彭金高聲喊道。
“老板!”
一個身高足有兩米,像是鐵塔一樣的大漢走入房間。
彭熏下意識往沙發里縮了縮。
這叫棍子的大漢曾經掄起200公斤的摩托砸人。
簡直就是人形怪獸。
彭金道:“你去一趟木胖子那里,問問他,今天把車借給誰了。”
“然后找一下李隊長,調取監控,我要查個人。”
說完,對彭熏說道:“你和你棍子叔一起過去,把那人找出來。”
彭熏一縮脖子,訕訕道:“爸,我能不去嗎?手還疼呢……”
彭熏齜牙咧嘴,剛想裝傷號。
彭金就對棍子說道:“拎他走。”
棍子憨憨一笑:“好的,老板。”
說完,他上前一步,一把拎起彭熏的脖子。
彭熏一百多斤的重量,在棍子手里像是空無一物。
“唉喲,我的脖子,脖子斷了!”
彭熏吱哇大叫:“棍子叔,我去,我去,還不行嗎!你放手,我自己走……”
……
警局家屬樓。
李飛揚拿著一把水果刀,專注的削水果。
一旁李維民有些埋怨,說道:“飛揚啊,我都和你說過了,我身體已經完全康復,你不用每天來照顧我。”
李飛揚把削好的蘋果切成方便食用的薄片,放到父親面前的盤子里。
才笑呵呵的說道:“爸,您以前工作忙,我想照顧您也沒機會,這次您正好休息,就讓我盡盡孝心吧。

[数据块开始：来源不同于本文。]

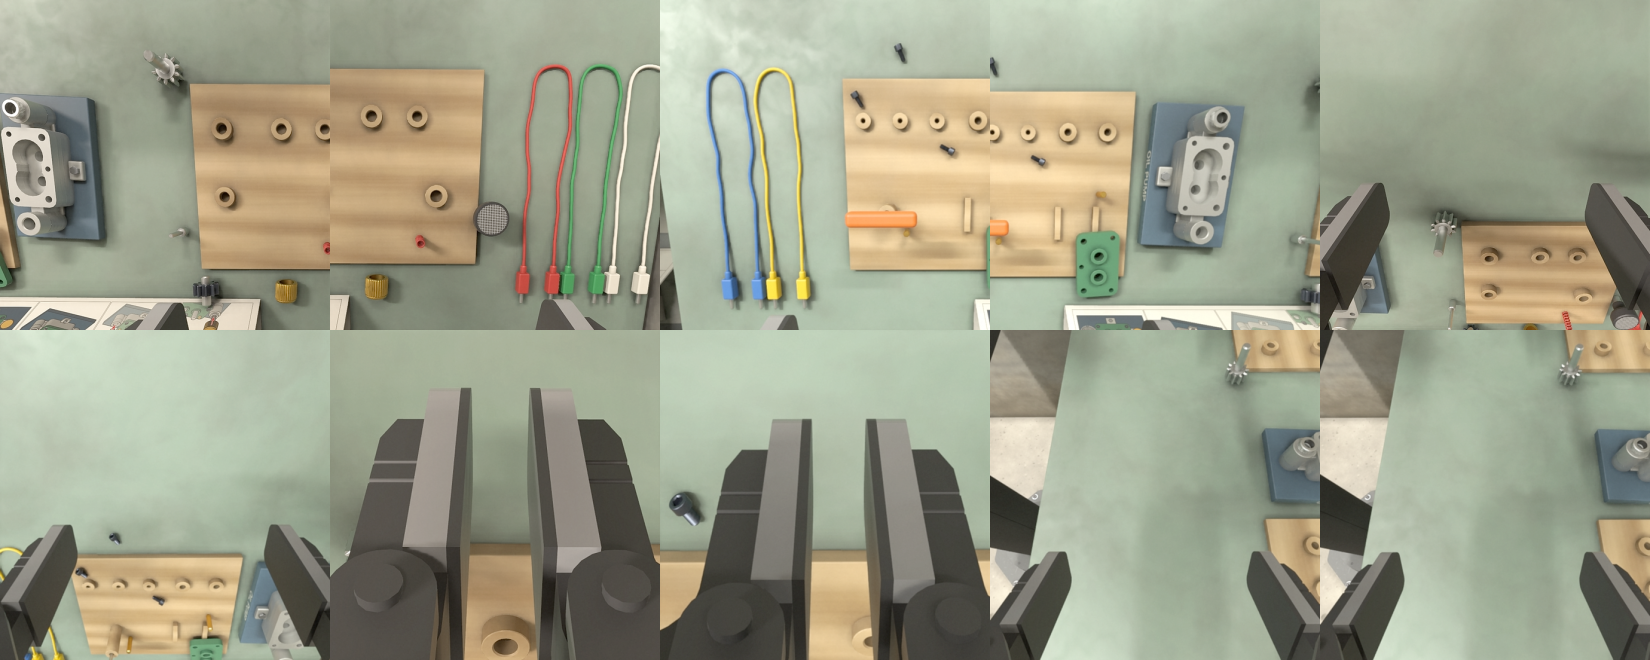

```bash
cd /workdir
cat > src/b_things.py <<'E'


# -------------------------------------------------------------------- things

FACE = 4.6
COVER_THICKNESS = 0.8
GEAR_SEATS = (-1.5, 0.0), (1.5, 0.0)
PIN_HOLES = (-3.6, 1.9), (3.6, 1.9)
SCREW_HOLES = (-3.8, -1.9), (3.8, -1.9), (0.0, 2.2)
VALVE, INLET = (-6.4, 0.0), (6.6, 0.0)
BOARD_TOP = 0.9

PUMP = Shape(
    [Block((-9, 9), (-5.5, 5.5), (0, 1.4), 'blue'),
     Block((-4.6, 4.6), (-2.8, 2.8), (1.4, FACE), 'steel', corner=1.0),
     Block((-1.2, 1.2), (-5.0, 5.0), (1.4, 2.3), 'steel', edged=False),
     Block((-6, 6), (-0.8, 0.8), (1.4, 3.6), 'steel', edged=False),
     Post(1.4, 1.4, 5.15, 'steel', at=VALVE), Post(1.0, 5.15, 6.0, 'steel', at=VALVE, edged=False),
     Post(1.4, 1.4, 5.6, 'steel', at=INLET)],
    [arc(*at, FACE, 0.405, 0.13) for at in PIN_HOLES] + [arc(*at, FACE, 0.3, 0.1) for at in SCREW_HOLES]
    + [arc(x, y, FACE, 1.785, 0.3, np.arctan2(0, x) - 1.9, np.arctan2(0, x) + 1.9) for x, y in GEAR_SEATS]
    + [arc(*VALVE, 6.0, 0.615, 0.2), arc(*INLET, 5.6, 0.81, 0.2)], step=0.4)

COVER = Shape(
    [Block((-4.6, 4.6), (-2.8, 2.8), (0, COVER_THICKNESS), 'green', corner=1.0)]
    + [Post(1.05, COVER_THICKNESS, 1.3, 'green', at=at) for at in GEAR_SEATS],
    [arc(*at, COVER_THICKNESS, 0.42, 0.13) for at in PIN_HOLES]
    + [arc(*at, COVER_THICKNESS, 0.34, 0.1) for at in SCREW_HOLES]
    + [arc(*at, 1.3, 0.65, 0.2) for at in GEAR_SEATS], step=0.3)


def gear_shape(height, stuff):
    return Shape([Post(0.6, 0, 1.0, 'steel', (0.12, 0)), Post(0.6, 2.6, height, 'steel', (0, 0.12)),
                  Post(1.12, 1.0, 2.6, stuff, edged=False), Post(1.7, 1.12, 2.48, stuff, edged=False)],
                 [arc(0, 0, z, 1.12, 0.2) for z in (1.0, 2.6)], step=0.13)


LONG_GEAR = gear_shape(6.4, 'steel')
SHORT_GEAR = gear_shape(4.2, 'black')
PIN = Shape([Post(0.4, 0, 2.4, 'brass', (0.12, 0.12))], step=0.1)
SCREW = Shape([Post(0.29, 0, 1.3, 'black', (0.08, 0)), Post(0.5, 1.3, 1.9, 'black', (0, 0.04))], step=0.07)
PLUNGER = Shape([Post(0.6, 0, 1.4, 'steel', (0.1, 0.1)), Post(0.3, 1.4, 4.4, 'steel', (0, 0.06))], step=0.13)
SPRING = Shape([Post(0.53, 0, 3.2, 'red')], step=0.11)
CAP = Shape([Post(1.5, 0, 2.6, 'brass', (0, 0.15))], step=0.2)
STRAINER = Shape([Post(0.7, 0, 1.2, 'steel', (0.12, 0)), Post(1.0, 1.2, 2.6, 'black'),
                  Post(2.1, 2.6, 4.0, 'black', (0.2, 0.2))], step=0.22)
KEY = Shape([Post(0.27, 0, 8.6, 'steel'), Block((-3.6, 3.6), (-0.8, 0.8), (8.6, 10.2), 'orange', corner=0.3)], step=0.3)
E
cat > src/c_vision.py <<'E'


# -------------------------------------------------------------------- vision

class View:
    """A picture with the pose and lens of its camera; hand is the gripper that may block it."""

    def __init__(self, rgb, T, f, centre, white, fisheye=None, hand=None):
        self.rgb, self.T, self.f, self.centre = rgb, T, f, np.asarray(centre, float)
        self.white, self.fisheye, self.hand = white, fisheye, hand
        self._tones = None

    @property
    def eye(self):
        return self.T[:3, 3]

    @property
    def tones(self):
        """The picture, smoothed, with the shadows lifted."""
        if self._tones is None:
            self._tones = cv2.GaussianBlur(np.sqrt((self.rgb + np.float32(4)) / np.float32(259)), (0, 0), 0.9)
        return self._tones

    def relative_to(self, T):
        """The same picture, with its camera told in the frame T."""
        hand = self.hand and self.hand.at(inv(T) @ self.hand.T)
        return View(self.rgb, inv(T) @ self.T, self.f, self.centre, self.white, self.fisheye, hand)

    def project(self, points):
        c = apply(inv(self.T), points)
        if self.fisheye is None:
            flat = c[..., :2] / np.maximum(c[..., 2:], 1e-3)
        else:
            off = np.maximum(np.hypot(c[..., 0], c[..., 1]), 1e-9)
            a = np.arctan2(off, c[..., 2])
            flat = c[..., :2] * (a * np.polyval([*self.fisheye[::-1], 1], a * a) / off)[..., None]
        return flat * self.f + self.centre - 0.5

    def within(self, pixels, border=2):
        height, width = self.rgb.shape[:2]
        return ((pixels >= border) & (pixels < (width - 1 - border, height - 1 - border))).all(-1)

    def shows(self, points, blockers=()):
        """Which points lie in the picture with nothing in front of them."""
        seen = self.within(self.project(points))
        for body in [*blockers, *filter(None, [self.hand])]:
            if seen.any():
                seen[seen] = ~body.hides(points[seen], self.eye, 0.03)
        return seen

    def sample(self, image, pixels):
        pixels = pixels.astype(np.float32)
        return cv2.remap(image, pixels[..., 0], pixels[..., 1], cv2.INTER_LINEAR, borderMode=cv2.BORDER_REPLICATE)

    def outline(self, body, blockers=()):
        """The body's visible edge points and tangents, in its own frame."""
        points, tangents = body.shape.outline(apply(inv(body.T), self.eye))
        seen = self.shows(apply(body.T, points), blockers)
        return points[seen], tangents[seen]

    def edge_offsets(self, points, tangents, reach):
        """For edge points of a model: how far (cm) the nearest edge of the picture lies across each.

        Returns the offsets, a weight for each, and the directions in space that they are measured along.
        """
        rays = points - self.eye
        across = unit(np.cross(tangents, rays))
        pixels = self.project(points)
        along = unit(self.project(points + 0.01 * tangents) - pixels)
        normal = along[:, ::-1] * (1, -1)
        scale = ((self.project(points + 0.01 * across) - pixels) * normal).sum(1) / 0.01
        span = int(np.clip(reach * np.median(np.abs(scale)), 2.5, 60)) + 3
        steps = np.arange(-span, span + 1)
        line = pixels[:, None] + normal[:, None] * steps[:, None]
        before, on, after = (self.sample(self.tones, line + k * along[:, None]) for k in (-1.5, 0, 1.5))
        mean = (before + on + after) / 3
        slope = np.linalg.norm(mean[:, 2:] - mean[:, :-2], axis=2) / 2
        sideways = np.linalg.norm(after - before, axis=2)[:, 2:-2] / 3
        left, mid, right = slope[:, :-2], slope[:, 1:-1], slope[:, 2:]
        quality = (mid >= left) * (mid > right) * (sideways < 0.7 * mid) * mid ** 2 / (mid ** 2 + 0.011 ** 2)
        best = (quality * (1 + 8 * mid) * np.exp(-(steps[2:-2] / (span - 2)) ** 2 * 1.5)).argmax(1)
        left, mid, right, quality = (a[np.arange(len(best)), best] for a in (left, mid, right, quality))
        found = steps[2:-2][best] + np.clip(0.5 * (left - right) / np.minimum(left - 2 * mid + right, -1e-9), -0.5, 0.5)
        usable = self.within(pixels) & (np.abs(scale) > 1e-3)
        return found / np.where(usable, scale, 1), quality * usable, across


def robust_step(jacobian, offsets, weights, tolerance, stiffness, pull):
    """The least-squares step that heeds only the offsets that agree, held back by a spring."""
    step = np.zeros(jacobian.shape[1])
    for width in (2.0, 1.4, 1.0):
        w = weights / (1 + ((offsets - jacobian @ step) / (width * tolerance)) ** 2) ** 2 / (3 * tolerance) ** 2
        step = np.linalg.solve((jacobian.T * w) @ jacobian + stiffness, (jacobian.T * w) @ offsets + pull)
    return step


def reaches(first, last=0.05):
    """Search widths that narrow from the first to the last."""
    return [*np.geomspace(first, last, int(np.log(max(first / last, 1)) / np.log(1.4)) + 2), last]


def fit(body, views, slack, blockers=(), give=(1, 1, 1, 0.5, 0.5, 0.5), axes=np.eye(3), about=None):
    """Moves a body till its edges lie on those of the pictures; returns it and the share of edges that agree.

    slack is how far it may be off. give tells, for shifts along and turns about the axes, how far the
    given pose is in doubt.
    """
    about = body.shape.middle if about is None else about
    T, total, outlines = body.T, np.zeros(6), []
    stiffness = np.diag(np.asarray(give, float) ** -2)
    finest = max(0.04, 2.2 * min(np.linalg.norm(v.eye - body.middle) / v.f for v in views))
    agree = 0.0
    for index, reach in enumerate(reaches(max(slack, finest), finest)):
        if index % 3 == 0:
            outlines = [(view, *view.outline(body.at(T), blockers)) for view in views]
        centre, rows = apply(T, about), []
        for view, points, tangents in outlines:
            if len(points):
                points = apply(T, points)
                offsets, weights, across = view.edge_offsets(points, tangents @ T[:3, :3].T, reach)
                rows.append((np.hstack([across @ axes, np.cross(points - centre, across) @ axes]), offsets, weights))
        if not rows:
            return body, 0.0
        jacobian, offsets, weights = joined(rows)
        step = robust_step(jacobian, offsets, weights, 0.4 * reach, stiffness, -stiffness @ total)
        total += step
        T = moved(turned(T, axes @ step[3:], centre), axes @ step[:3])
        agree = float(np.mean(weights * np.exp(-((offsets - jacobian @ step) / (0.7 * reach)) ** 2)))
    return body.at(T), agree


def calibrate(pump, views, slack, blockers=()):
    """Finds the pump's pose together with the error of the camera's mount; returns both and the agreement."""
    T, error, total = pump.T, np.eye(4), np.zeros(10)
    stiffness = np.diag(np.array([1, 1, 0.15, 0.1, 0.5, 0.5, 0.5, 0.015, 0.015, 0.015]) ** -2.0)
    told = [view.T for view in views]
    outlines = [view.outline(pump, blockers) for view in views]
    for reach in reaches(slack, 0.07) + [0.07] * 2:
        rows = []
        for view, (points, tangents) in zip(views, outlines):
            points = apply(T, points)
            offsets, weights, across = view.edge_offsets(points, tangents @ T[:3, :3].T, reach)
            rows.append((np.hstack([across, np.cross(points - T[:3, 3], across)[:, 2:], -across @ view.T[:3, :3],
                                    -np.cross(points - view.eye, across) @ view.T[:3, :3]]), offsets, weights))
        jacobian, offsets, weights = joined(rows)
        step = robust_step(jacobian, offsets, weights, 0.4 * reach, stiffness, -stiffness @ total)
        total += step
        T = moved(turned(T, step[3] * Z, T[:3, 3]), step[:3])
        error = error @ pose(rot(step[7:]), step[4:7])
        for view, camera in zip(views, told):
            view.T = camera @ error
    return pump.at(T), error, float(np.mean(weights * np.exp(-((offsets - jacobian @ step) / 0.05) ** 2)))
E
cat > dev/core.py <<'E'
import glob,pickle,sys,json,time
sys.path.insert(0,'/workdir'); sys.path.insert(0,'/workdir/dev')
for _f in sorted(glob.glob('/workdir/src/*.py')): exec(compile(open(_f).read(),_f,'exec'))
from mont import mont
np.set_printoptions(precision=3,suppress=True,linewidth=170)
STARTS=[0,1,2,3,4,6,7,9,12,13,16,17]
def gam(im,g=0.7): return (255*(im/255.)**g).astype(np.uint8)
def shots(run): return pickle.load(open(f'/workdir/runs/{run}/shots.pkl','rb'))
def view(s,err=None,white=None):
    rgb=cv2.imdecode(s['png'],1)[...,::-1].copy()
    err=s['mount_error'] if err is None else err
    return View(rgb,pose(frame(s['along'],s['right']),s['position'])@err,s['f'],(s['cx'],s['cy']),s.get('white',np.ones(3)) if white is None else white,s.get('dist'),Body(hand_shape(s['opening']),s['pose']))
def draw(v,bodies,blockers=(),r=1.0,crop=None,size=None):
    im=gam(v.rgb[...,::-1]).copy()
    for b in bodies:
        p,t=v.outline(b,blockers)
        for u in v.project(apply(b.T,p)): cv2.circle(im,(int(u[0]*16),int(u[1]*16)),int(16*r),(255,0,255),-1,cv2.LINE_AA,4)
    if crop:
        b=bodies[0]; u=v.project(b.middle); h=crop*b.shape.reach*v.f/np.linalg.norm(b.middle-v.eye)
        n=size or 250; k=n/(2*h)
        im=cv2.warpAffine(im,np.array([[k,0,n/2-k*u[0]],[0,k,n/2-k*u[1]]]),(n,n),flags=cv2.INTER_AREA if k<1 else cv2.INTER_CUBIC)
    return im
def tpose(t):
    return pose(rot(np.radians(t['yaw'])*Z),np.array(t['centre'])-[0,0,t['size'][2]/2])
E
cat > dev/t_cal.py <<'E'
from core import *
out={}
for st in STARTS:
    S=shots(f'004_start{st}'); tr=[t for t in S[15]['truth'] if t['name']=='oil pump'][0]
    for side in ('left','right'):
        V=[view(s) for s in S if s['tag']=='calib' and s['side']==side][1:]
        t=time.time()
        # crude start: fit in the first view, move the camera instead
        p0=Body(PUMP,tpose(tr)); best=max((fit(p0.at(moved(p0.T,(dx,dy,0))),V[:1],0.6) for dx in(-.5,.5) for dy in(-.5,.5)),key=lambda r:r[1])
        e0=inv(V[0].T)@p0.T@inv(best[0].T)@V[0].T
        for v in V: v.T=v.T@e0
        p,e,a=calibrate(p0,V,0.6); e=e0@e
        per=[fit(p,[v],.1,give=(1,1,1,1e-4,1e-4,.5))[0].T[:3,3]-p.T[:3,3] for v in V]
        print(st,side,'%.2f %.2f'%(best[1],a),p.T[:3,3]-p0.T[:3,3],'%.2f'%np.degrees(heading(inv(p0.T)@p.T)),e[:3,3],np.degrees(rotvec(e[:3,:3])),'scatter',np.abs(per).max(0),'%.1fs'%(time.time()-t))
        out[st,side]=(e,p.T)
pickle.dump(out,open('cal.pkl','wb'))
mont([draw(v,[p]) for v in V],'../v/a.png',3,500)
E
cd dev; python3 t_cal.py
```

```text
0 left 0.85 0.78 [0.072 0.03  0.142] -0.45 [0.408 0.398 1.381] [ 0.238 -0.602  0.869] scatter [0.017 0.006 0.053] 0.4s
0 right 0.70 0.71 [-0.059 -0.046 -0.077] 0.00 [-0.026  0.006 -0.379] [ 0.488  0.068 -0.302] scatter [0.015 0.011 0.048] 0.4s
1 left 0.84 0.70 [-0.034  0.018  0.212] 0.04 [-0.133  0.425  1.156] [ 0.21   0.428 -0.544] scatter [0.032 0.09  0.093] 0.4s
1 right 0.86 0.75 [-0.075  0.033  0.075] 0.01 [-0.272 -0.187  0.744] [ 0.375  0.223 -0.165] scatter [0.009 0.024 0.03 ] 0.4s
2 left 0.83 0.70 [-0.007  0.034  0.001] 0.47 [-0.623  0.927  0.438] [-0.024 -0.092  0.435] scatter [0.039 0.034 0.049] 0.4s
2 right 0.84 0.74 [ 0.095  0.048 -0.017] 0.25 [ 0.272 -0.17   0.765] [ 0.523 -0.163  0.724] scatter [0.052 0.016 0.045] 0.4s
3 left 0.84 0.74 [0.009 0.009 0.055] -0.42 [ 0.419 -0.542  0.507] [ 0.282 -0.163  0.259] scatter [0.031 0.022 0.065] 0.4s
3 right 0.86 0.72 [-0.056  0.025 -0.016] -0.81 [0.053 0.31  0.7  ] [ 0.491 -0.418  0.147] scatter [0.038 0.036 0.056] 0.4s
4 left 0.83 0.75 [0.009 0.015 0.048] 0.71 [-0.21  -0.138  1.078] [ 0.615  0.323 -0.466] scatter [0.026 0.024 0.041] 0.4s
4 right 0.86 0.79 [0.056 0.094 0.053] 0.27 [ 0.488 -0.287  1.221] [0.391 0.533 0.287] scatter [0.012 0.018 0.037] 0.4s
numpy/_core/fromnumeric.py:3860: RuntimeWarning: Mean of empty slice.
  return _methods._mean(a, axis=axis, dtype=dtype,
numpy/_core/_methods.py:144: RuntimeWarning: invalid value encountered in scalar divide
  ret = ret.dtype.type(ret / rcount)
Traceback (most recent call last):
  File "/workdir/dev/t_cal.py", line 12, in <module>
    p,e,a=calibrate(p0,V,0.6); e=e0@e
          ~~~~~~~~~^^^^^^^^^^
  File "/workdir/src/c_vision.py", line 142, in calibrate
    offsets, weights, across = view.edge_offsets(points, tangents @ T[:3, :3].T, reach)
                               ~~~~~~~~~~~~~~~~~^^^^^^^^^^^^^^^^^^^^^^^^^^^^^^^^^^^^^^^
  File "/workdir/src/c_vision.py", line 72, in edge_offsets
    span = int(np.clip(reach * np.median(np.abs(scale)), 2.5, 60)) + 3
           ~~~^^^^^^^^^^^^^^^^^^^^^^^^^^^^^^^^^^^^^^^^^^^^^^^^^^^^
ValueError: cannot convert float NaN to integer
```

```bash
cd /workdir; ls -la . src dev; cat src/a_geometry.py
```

”
“你呀!”
李維民手指點了點兒子,看似埋怨,但眼睛里的笑意卻怎么也隱藏不住。
都說久病床前無孝子。
他這次受傷,李飛揚卻表現的極為孝順。
這小子以前頑劣些,這次事情之后,卻成熟穩重了許多。
李維民看來,自己這次受傷也算是好事了。
“對了,有秦神醫的消息嗎?”
父子閑聊了兩句,李維民問道。
李飛揚搖搖頭,說道:“暫時沒什么消息,去中大讀書后,一直沒回過南沙。”
沒等李維民繼續追問,李飛揚就搖頭感嘆,道:“高人行事,我們這些凡俗之人,真是捉摸不透。”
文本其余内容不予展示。